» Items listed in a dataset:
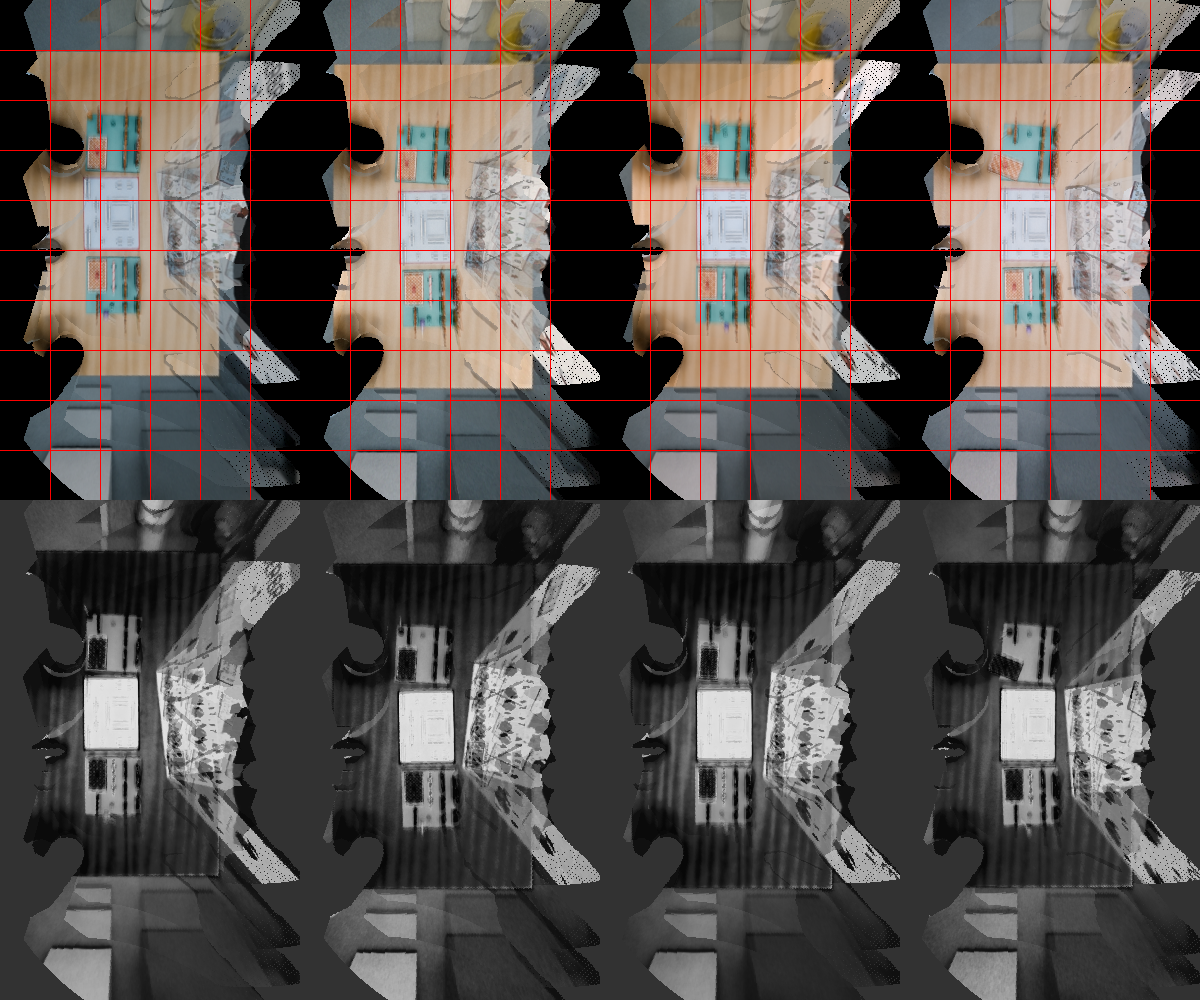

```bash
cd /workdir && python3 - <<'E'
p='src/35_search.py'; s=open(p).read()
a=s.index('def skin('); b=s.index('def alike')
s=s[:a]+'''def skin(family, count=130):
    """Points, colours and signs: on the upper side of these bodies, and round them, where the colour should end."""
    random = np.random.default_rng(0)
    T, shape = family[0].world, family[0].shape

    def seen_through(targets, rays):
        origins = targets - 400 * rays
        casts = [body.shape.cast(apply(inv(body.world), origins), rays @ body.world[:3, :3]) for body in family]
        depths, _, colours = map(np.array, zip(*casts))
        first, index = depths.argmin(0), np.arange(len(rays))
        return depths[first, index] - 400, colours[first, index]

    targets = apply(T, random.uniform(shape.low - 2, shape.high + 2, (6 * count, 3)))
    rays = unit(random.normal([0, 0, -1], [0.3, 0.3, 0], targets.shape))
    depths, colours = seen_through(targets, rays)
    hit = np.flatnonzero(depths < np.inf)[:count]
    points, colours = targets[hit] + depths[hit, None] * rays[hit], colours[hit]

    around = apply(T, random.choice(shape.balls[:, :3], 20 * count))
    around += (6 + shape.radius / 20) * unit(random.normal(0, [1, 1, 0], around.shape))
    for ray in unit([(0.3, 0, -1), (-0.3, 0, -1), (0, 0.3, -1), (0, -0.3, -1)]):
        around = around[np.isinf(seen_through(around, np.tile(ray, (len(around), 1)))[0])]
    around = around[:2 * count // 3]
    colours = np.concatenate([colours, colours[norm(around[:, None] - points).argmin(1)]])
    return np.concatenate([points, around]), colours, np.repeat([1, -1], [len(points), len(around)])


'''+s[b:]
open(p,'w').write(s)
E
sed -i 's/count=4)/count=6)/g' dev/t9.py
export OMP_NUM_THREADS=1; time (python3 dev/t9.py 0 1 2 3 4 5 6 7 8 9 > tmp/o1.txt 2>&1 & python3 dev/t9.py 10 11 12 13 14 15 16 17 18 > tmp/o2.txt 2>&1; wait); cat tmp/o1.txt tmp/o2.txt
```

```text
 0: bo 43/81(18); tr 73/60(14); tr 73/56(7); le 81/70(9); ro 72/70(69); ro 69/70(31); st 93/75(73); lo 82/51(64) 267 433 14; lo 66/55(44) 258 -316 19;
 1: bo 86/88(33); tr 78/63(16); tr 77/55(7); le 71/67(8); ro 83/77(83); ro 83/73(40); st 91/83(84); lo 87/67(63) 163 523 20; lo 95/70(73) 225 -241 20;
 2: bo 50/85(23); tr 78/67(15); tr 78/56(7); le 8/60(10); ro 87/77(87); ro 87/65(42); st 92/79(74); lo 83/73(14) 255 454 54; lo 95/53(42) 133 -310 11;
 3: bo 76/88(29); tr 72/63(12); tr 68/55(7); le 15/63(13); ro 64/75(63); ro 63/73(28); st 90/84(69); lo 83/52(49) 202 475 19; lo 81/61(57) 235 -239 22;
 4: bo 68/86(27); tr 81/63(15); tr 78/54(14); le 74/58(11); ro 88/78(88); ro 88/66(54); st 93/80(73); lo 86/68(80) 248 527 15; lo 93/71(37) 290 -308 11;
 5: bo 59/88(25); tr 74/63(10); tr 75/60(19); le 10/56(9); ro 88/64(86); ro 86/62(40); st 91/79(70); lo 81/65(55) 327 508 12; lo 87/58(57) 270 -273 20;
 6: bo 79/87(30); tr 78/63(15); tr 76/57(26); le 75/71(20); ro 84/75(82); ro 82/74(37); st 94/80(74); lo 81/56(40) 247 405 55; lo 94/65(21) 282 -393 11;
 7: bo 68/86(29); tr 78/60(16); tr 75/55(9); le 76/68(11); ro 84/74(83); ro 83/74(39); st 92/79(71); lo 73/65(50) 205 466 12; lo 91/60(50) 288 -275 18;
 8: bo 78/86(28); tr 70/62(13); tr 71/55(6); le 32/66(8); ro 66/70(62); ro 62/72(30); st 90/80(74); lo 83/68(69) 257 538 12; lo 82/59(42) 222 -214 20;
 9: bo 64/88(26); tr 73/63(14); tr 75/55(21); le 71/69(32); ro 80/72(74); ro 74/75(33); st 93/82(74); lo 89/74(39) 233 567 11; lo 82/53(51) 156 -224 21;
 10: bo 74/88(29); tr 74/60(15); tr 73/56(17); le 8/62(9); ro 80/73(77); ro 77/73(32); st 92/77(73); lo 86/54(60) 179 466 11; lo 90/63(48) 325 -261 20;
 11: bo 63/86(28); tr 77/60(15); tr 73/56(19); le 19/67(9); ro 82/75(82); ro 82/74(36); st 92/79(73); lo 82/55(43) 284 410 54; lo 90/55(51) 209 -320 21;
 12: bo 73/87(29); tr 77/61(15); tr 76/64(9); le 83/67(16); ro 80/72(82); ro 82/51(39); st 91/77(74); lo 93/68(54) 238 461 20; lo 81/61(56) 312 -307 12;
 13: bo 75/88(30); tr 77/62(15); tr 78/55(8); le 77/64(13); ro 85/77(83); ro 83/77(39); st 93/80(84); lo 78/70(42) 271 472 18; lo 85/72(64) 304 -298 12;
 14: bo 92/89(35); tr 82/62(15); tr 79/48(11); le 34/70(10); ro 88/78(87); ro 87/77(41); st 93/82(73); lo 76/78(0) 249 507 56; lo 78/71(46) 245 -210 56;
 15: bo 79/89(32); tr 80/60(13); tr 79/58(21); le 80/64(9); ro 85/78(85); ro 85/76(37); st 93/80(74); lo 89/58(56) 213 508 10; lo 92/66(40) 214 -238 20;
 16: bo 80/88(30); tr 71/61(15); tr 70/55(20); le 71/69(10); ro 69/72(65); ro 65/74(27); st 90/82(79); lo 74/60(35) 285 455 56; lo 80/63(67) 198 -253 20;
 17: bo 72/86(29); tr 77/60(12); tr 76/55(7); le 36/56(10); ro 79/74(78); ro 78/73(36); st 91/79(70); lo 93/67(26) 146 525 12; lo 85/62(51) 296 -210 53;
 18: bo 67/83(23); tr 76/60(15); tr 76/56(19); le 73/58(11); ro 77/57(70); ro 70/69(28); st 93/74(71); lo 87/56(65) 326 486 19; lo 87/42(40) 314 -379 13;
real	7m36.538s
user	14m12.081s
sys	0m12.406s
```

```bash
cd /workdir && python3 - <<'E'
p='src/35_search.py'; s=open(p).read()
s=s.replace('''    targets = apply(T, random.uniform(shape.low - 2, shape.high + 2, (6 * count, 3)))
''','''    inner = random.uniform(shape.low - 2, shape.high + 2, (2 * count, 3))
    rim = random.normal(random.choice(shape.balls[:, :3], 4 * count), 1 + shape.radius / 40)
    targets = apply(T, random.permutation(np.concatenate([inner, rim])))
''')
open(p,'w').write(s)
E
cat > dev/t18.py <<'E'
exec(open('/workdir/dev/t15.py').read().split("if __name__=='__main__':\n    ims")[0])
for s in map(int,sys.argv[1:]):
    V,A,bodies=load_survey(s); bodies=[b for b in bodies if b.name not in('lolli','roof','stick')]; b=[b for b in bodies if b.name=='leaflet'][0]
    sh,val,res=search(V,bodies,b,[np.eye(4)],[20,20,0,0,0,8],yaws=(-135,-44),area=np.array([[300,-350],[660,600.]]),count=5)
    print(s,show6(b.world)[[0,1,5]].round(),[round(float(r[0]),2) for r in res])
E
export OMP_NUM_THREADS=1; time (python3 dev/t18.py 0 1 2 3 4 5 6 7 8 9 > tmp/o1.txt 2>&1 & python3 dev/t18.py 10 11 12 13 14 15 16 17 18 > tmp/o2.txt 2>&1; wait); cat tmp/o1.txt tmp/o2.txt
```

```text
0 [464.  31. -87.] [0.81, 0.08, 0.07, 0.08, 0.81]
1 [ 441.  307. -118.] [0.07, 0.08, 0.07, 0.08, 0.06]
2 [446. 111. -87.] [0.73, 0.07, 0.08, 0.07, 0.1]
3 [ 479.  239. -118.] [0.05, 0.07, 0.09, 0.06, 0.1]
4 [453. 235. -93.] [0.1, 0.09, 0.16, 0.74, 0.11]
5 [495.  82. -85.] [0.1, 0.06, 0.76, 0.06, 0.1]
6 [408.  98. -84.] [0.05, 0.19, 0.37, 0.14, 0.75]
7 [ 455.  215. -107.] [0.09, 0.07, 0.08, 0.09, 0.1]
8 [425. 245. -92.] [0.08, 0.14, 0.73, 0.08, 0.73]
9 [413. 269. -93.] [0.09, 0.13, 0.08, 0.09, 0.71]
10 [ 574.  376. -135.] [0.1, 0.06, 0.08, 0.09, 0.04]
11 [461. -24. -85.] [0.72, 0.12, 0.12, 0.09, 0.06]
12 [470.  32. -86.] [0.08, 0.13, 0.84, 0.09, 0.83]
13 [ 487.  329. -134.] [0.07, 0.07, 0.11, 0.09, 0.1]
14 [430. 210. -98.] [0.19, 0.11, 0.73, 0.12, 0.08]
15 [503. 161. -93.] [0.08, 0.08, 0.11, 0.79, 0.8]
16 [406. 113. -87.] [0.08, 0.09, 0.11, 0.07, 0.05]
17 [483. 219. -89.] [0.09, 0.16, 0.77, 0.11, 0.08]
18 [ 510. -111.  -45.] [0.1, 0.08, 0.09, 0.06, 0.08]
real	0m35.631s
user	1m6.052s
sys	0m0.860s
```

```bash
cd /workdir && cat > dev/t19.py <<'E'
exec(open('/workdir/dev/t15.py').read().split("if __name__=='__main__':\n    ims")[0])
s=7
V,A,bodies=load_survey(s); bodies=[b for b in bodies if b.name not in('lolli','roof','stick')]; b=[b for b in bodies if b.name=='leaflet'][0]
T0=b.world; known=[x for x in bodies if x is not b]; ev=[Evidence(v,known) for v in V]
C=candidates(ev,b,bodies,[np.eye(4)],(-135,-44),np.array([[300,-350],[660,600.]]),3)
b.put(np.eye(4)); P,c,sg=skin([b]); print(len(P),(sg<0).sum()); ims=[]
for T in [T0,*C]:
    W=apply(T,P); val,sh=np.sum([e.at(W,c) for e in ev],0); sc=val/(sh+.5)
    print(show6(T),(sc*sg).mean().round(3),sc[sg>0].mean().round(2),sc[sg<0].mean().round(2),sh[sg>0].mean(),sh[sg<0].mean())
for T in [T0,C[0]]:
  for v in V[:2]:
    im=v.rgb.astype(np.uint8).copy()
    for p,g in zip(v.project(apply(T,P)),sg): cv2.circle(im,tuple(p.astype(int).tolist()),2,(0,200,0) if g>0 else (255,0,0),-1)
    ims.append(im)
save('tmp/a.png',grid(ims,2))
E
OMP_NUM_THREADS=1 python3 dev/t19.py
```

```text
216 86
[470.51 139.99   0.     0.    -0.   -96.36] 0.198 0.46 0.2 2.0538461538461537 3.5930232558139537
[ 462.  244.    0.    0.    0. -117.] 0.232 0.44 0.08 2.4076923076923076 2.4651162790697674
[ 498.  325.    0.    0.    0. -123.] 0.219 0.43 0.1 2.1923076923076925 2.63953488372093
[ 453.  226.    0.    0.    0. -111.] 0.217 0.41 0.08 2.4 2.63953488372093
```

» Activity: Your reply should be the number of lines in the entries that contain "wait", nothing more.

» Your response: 2